- Born: 13 February 1959 (age 67) Shinjuku-ku, Tokyo, Japan
- Education: Berklee College of Music
- Known for: Keyboard player, composer and record producer

= Dan Matrazzo =

American musician

Dan Matrazzo (born 13 February 1959), also known as "Dr. Dan Matrazzo" or simply "Dr. Dan", is an American keyboardist and pianist. He was a band member and composer for the blues musician Clarence "Gatemouth" Brown. Matrazzo started playing the piano at the age of three in 1962 and performed classical recitals while growing up in Tokyo. His uncle was a well known big band leader and bassist for Japanese TV networks.

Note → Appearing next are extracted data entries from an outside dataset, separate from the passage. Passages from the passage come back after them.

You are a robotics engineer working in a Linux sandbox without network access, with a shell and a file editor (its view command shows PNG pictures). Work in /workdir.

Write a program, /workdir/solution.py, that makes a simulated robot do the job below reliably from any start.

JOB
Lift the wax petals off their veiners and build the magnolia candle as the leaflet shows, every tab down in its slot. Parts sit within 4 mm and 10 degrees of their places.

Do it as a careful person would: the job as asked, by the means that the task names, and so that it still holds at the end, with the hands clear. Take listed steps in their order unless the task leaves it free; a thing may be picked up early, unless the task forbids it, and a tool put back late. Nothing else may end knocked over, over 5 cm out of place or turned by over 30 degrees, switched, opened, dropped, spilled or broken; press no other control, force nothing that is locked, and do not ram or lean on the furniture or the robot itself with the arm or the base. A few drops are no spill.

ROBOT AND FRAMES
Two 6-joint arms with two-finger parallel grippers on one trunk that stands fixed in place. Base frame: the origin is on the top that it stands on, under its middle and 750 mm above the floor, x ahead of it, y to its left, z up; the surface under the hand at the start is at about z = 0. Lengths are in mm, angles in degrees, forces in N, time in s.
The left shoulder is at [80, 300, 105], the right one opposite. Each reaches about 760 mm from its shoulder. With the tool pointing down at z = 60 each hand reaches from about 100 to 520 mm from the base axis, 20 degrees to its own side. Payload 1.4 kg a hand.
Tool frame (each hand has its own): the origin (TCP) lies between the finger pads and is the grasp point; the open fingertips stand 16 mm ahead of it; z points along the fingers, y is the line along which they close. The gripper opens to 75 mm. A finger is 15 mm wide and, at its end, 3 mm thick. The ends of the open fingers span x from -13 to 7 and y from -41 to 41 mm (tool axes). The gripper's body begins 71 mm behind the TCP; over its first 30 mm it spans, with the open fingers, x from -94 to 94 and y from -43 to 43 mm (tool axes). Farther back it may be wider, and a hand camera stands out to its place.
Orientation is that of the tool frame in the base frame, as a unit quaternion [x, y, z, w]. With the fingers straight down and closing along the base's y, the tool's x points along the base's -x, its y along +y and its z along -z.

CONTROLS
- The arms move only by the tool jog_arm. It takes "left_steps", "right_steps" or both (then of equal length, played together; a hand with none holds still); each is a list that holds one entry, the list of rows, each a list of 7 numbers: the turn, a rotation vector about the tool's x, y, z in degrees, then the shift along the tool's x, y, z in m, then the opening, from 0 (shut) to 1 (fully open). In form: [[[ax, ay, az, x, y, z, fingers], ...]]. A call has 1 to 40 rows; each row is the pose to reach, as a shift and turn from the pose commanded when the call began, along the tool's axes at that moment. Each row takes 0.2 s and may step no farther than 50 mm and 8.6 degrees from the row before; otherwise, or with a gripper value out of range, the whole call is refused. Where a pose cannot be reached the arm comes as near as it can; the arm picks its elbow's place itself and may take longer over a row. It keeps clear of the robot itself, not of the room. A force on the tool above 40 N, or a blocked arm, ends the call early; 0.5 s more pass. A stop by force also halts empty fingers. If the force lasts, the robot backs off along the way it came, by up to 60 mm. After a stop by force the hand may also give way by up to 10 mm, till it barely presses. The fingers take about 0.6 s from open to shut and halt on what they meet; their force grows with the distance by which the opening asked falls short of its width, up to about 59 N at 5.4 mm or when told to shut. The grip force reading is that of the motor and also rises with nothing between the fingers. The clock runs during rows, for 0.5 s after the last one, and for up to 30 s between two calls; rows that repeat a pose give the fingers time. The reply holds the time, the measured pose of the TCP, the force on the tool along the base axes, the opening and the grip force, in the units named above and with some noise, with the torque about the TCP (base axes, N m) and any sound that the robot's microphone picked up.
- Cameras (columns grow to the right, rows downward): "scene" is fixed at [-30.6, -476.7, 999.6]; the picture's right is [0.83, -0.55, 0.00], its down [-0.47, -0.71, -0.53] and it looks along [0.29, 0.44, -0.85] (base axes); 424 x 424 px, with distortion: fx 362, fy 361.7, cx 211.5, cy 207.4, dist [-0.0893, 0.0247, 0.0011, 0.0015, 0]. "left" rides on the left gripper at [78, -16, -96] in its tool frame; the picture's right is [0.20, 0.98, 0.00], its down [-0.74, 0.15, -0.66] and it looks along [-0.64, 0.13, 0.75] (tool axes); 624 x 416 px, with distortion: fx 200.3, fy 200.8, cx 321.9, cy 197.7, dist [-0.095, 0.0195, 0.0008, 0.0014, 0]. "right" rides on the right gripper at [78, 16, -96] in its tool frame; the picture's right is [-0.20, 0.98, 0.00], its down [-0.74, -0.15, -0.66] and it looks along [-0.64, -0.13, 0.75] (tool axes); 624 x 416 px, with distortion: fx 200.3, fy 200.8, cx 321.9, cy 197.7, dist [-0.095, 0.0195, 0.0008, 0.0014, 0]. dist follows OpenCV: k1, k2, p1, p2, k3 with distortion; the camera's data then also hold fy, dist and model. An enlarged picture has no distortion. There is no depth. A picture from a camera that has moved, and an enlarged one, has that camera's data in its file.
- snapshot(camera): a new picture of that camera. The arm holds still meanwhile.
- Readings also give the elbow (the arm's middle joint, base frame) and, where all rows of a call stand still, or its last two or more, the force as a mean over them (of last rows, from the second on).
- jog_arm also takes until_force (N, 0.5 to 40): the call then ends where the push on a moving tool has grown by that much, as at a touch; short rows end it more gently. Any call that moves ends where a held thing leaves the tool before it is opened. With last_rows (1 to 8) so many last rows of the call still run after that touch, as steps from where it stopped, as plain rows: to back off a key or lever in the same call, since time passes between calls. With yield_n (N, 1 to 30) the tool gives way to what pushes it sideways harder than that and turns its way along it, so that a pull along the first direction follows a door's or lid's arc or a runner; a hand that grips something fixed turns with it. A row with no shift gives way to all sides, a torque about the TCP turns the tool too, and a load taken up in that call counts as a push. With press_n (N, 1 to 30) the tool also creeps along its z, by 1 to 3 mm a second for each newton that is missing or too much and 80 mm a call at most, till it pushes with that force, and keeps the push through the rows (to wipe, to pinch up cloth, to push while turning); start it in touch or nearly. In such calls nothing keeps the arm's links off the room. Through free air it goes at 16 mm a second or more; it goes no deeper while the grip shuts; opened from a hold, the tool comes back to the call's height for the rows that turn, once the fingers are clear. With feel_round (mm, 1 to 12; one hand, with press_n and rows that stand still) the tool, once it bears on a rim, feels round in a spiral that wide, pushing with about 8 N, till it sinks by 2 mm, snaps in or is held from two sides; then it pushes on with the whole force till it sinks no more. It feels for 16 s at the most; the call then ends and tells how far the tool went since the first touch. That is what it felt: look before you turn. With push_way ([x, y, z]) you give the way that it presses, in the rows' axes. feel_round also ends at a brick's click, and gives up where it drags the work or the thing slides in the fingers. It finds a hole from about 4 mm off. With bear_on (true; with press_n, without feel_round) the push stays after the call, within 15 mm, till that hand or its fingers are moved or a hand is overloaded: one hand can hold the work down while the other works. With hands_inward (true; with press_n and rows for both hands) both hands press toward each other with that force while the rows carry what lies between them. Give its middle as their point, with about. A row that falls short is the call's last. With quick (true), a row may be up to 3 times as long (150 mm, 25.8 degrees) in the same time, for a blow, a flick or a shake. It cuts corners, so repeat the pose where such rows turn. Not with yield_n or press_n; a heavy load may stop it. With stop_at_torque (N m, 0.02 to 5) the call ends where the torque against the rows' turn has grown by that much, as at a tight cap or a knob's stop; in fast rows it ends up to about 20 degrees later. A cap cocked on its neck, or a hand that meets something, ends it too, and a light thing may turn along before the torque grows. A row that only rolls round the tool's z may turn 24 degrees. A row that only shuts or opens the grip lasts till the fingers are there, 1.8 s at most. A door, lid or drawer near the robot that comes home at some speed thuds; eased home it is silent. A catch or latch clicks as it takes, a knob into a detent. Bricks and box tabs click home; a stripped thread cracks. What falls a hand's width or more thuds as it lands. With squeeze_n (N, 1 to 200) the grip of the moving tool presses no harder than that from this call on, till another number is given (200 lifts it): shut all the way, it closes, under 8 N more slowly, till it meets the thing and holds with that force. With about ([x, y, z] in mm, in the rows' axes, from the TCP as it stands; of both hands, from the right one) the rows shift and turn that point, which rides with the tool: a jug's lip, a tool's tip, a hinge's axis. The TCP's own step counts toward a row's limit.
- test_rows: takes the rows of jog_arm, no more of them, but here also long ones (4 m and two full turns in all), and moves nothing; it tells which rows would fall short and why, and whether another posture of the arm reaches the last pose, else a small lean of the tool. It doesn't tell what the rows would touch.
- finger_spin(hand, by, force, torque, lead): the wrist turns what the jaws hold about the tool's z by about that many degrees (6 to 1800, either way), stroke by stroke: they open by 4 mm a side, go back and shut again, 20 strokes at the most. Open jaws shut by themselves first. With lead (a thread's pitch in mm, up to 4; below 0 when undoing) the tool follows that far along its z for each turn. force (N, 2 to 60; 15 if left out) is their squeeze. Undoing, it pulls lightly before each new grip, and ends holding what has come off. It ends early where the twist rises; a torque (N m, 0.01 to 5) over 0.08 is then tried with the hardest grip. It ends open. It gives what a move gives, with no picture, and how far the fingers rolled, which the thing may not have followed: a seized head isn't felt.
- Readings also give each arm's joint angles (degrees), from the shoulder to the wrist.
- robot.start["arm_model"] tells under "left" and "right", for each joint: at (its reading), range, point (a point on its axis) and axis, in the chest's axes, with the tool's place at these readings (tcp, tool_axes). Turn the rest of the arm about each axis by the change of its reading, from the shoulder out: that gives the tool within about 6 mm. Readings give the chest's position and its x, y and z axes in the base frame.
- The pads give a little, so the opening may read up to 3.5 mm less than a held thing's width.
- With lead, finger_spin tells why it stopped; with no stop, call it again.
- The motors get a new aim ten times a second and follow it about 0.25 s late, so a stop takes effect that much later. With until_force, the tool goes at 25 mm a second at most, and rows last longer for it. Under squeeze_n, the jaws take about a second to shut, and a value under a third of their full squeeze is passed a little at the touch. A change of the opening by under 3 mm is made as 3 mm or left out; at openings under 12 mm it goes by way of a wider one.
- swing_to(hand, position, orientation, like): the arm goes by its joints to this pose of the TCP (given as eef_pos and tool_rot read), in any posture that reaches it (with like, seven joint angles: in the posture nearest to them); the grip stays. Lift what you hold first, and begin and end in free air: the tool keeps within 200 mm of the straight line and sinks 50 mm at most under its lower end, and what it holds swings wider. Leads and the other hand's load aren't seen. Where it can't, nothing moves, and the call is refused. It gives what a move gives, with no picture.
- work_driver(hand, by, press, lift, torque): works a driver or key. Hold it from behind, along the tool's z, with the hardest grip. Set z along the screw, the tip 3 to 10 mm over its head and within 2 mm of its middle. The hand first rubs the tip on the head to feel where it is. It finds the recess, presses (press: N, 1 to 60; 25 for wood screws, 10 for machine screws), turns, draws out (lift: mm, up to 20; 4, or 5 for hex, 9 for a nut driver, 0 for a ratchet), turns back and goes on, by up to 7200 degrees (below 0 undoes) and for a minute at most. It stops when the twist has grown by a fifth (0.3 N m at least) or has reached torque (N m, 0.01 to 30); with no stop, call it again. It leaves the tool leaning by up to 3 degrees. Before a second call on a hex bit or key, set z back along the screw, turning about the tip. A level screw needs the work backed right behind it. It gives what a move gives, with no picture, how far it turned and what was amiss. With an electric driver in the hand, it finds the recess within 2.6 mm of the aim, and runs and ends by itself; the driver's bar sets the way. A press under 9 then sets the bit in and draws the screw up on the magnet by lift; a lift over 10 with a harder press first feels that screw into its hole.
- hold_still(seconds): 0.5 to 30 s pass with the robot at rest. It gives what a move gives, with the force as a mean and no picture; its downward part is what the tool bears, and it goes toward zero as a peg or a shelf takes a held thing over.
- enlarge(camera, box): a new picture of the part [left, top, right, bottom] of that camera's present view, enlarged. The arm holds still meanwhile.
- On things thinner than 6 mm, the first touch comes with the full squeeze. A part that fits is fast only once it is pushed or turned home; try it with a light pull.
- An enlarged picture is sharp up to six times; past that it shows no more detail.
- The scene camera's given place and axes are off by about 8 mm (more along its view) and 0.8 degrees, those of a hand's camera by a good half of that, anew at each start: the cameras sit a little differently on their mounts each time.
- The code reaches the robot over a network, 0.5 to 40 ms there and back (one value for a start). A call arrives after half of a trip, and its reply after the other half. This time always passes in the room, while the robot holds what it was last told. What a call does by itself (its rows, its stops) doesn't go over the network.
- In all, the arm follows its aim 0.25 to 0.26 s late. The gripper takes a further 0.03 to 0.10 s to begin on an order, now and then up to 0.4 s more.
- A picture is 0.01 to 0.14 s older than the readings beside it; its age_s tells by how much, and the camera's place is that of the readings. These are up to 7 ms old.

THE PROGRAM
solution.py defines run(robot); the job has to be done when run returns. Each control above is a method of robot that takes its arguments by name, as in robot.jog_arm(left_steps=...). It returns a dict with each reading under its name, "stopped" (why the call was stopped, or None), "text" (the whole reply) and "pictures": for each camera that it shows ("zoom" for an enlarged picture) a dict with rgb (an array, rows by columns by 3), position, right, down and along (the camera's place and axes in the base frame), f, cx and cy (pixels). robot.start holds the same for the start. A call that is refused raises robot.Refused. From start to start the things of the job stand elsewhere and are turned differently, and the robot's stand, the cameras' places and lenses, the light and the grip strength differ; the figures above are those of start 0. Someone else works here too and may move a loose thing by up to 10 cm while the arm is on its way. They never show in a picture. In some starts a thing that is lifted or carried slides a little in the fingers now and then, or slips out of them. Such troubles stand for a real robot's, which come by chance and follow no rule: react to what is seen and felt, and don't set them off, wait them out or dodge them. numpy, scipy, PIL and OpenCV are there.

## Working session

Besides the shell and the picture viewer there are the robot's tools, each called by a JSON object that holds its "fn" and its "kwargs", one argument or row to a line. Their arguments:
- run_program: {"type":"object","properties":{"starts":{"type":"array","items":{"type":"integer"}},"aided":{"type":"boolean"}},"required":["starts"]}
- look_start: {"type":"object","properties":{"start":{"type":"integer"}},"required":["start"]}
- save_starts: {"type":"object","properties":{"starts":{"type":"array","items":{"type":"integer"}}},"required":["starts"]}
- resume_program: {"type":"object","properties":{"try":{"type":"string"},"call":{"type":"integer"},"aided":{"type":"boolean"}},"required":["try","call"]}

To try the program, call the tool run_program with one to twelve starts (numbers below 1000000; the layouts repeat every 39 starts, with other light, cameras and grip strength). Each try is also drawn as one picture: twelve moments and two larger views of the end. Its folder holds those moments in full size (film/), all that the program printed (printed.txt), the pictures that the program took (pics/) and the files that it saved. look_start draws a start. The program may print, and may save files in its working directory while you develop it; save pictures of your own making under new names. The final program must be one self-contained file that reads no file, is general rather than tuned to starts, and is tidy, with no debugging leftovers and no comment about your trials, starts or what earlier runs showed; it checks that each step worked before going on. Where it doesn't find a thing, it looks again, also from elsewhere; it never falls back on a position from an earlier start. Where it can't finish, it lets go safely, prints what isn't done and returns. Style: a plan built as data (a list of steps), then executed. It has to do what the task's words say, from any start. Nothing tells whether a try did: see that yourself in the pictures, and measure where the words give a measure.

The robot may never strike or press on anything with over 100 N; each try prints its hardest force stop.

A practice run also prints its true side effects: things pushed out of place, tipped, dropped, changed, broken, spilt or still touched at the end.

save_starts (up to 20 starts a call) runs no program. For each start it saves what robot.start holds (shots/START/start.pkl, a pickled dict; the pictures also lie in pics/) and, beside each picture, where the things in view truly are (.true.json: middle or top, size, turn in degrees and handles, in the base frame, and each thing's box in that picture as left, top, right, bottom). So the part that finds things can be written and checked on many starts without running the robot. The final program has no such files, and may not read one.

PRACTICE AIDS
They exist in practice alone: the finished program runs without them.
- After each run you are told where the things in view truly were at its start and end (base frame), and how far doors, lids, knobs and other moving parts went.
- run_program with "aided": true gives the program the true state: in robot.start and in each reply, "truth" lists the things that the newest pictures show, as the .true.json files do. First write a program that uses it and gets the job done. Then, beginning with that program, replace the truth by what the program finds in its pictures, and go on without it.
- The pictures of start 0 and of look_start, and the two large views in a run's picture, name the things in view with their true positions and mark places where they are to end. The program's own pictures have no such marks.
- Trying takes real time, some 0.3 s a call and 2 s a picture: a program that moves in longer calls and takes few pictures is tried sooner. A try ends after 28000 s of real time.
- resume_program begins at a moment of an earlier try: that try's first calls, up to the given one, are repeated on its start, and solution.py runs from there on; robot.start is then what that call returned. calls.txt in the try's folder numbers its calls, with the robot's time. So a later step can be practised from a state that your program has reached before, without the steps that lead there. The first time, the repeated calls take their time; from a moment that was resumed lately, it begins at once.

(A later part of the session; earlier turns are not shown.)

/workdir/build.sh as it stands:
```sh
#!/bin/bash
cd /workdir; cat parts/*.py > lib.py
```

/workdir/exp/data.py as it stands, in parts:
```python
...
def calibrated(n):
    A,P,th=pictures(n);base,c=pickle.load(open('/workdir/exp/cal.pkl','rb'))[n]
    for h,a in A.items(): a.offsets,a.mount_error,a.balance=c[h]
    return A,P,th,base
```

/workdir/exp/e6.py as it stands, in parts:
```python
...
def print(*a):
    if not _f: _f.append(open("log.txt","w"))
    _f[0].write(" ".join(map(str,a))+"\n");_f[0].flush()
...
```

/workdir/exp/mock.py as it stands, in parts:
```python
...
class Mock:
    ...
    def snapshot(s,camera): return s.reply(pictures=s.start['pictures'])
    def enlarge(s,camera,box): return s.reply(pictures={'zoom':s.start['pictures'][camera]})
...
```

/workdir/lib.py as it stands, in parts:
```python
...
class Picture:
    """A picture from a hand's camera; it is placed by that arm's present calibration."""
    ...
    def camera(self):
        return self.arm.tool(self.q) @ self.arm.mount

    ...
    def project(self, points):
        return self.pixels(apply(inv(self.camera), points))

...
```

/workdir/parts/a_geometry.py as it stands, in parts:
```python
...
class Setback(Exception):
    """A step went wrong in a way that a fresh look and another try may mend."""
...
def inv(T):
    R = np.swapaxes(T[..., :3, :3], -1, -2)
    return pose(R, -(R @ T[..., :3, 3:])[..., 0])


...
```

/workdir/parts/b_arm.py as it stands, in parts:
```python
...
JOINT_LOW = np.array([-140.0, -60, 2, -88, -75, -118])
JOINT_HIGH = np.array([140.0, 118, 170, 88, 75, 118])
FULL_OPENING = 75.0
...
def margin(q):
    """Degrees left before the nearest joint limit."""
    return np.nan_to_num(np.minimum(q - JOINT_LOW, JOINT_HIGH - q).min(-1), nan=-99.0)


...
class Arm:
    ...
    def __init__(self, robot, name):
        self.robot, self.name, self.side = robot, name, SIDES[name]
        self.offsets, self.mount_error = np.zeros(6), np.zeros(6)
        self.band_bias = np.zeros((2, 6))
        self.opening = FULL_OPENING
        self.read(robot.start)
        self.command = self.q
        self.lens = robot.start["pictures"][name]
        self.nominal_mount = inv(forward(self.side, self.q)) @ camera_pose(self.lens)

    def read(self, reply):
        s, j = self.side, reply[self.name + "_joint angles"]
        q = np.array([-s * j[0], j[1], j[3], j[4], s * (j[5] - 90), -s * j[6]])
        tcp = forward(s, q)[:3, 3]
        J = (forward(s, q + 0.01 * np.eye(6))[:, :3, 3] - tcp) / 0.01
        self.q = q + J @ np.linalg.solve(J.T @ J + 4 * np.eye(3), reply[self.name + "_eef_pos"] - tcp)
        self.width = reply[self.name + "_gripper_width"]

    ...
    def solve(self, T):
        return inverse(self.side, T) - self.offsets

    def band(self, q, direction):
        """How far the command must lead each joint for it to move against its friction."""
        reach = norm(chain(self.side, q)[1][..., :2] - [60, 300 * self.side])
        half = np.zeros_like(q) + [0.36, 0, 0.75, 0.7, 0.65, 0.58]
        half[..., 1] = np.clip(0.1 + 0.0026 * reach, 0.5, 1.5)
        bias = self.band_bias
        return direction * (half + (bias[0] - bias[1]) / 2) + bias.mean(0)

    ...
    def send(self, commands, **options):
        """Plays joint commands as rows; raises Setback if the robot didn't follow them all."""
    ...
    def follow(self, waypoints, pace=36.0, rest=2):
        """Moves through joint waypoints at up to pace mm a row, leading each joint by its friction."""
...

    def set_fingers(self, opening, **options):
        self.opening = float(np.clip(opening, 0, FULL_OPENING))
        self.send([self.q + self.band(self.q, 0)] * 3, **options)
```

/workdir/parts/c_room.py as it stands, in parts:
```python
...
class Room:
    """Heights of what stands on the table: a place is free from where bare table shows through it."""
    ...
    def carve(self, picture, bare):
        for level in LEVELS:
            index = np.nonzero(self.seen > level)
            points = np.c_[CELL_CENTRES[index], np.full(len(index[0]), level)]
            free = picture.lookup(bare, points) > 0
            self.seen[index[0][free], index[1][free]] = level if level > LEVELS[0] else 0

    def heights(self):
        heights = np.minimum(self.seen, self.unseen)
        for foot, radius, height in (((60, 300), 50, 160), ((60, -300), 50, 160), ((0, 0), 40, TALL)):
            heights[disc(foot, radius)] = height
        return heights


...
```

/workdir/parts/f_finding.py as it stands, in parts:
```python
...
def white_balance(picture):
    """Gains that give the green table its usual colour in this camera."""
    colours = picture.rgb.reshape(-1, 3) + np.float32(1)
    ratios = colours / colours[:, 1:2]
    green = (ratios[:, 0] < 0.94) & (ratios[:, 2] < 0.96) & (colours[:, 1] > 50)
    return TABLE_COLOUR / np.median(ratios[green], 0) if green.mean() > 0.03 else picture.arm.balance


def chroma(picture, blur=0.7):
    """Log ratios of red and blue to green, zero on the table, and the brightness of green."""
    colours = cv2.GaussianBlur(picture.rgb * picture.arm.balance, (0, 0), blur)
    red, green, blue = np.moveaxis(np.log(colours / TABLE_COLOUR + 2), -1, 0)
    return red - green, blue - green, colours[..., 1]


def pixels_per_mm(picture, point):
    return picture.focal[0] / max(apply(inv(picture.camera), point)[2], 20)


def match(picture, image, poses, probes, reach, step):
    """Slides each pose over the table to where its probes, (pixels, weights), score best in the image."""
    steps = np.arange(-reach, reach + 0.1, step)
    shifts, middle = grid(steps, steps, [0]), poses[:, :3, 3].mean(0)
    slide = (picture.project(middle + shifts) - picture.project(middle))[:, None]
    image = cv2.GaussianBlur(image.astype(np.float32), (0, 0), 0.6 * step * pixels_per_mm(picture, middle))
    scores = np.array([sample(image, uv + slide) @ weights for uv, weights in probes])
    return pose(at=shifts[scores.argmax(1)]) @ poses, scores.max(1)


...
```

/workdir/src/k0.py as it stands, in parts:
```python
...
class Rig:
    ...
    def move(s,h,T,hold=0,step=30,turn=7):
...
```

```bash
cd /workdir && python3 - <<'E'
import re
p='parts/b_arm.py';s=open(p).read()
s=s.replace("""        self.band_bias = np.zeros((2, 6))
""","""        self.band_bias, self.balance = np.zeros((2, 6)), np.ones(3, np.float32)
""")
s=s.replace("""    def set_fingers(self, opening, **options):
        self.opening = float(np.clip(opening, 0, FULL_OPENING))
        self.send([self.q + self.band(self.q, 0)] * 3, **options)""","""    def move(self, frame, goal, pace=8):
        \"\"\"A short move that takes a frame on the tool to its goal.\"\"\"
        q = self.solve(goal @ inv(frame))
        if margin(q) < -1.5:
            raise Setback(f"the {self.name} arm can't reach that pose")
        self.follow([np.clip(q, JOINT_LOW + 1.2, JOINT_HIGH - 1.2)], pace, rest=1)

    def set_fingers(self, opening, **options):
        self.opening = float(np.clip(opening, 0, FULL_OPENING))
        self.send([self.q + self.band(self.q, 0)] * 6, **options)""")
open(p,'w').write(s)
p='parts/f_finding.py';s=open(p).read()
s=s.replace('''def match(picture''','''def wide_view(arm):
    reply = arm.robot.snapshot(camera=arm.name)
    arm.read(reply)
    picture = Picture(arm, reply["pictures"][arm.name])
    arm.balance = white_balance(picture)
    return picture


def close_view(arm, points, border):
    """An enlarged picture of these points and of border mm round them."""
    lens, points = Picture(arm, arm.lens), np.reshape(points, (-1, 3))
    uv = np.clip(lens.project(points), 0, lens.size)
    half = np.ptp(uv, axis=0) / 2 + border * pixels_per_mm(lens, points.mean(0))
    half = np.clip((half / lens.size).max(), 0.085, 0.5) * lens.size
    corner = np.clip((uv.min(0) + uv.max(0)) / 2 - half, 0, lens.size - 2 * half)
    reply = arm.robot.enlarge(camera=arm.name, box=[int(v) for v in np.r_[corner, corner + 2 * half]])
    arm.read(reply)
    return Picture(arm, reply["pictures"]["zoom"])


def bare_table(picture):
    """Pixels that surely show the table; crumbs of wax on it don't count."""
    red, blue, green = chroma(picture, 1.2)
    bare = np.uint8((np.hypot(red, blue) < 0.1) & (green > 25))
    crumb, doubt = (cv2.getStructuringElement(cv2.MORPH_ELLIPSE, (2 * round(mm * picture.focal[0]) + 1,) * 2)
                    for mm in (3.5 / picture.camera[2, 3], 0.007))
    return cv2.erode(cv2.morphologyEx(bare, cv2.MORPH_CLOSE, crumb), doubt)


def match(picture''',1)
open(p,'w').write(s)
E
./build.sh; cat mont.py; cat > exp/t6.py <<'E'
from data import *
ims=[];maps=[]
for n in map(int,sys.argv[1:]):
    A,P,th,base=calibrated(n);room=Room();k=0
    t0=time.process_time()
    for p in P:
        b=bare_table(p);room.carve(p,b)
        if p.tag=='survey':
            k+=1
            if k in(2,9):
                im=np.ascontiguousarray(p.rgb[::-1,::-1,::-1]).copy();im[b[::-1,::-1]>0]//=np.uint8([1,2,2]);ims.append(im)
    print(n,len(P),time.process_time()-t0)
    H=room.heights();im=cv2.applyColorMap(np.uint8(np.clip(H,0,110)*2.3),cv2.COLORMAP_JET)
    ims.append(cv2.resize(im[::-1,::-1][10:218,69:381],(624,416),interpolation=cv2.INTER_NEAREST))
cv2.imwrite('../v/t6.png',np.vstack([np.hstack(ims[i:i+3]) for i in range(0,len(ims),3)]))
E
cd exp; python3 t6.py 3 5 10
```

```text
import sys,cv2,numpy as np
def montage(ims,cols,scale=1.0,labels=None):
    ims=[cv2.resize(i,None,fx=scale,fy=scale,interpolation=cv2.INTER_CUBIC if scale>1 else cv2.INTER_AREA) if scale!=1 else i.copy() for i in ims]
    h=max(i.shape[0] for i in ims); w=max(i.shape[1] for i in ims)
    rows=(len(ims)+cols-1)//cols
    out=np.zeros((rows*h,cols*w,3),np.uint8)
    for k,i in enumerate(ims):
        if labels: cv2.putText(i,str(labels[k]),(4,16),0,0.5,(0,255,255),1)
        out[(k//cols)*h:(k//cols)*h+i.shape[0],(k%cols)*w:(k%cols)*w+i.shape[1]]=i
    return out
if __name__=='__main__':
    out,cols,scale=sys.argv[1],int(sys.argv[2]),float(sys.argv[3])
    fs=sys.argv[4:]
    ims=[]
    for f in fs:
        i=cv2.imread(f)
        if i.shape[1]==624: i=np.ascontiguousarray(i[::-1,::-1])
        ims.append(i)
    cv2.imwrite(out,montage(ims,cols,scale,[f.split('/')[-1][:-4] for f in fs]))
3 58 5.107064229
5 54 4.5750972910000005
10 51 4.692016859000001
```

His album Timeless, which he recorded with Brown, was nominated for a Grammy Award. Matrazzo's piano music can also be found on Brown's album Real Life.

Matrazzo was the founder, composer and producer for the band Fiji Mariners. Matrazzo has also played shows and toured with James Cotton and Taj Mahal, and has appeared on stage with Russell Malone, Lew Soloff, Phish, Blues Traveller, John Scofield, Michael Brecker, Les Claypool, Gov’t Mule, Ween, Lowell Fulson, George Porter Jr., Stanton Moore, Morphine, The Allman Brothers, Widespread Panic, and others. Matrazzo's professional journey began in 1975 as a teenager playing at sold-out arenas with the Japanese guitarist Char. In 1981 Matrazzo recorded on the album Cloudland/Pink Cloud on VAP Records with Nobuki Yoshinaga, Masayoshi Kabe, Hisato "Char" Takenaka. From there he went on touring the US, Europe, Asia and the Middle East with Clarence Brown and numerous other musical outfits, including several appearances at all major European Jazz festivals.

In the 1980s and 1990s when Matrazzo was not touring, he worked with the Atlanta-based group Life Force as educator and played concerts including the 1994 Lillehammer Winter Olympics and the Northsea Jazz Festival.

In 1992 to 1994, Matrazzo and Char reunited with the band, the Psychedelix, and toured extensively in Japan and also staged concerts in Los Angeles and New York. Together they released an album Live At NHK Hall and other DVDs and performed on 20 March at the Shibuya Public Hall in Tokyo.

In 1996 to 1995 Matrazzo performed with Jimmy Hall of Wet Willie, recording the tracks for his album Rendezvous With The Blues on Hammond B3. He also recorded on Gregg Allman's album on Chrysalis Records in 1996.

His 2000 solo release Dan on the Moon, produced by David Z, was released by Terminus Records with Sam Sims on bass, Lil' John Roberts on drums, and Warren Haynes on guitar. Dan on the Moon was considered to be the defining album of a new genre which jam fans immediately dubbed "Space Funk", though it explored many styles of music from funk and blues, soul, progressive rock, and classical piano.

From 2005 to 2011, Matrazzo focused mainly on traditional and post-bebop jazz music, but then began touring with The Looters, who are also known for backing Blue Note Records' Kristina Train, Rosa King, and Saskia Laroo. In 2015 Matrazzo and the Looters released an album on Home Grown Records.

In 2013 Matrazzo reunited with John Scofield as well as Gov't Mule at the 25th annual Christmas Jam in Asheville, North Carolina.

In 2015 Gov't Mule released the album Sco-Mule with Matrazzo on keyboards, John Scofield on guitar, and a host of other musicians including Jimmy Herring. This was recorded at the Georgia Theatre and the Roxy in Atlanta, Georgia.

Matrazzo's music has been used by MTV for opening songs for a murder and mystery show. Later in 2017, there were sessions with Corky Laing of Mountain and Chris Barron and guitarist Eric Schenkman of the Spin Doctors.